Craig moved from property to property, only to be asked each time to leave the land. The Talon respects Craig’s wish to keep the details of his current living situation private; Craig stays in the city, keeping a solitary lifestyle similar to what he had in his years at The Ranch.
“It’s really touching to me that he has never left [Los Altos],” Catherine said. “He grew up there, and that’s where he is now.”

Life in Los Altos
Sitting on his bench seat outside the Los Altos Costume Bank while drinking from his thermos, Craig shared some of his scattered but often poetic thoughts.
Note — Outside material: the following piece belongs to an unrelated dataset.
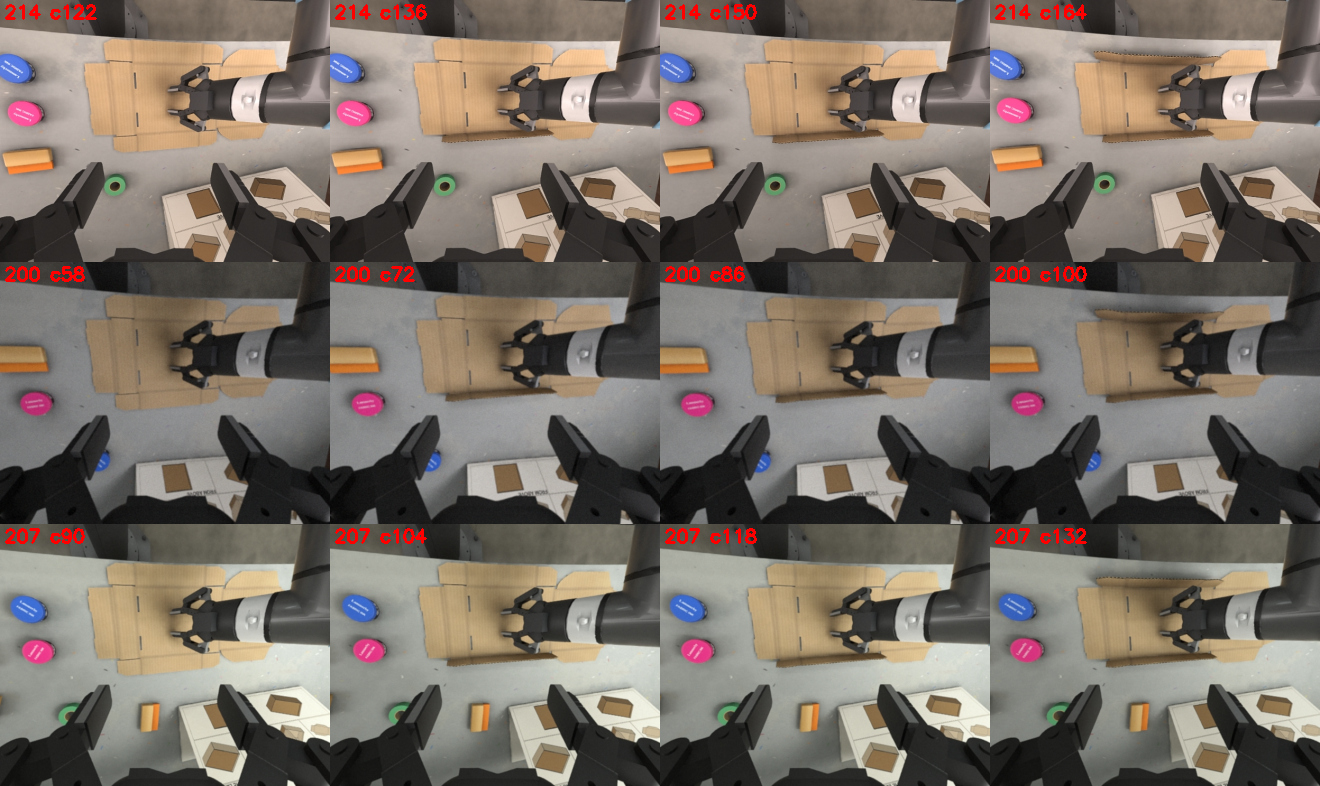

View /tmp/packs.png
“Goodbye, drifting,” Craig said. “Is it like lift your heart? Free of weight? Where are you, really? Above my head, where the sun could only be without a flower? …My love is in sight, instead of upside down and inside out, inside out and upside down.”
When asked if he came up with the name “Smiley,” Craig responded almost angrily.
“I did not choose that word,” Craig said. “You do not coin a term without pride.”
Craig also explained why he collects bottles and cans.
“I live for the future,” he said. “I must return the favor; it is my privilege.”
As for his own life, Craig expressed thoughts that were wise, albeit confusing to others.
“I am watching my tale, not listening to it,” Craig said. “The dragon is in front, where three is. Who is higher? The tree? The oceans?”

Facing the Future
Dawson is currently looking into compensation that Craig should be receiving for being a war veteran. Dawson says it is difficult to get this money since he doesn’t have Craig’s records. Now that Craig is in his 60s, his health issues are also a “constant worry.”
“It didn’t have to be this way for Craig,” Dawson said. “If a war is worth fighting, it’s worth being honest to the troops.”
While Dawson said that he sees Craig roughly every six weeks, Catherine does not see Craig often, largely due to her business.
“What’s very hard is the last time I saw Craig, I was literally in a client meeting in Los Altos,” Catherine said. “Right across from me, not even ten feet away from me, is my brother on his bicycle. And it was very sad for me because there’s no way that in that meeting with a new client that I’m going to go, ‘Hey! Hi Craig!’”
Nevertheless, Catherine said that she still feels a strong love for her eldest brother.
“There is, without a question, a deep abiding love, but there is a way that I think I had to move on, on a certain level, from my family and the tragedy,” Catherine said. “You learn very early when you have any kind of mental illness in your family that you can’t sacrifice yourself. You can’t fix them.”
Catherine also said that her brother’s story has very much affected her outlook on the world.
“Every, every homeless person that I see, ever—I see my brother,” Catherine said. “My heart always bleeds a little, because … I just see the Craig in them.”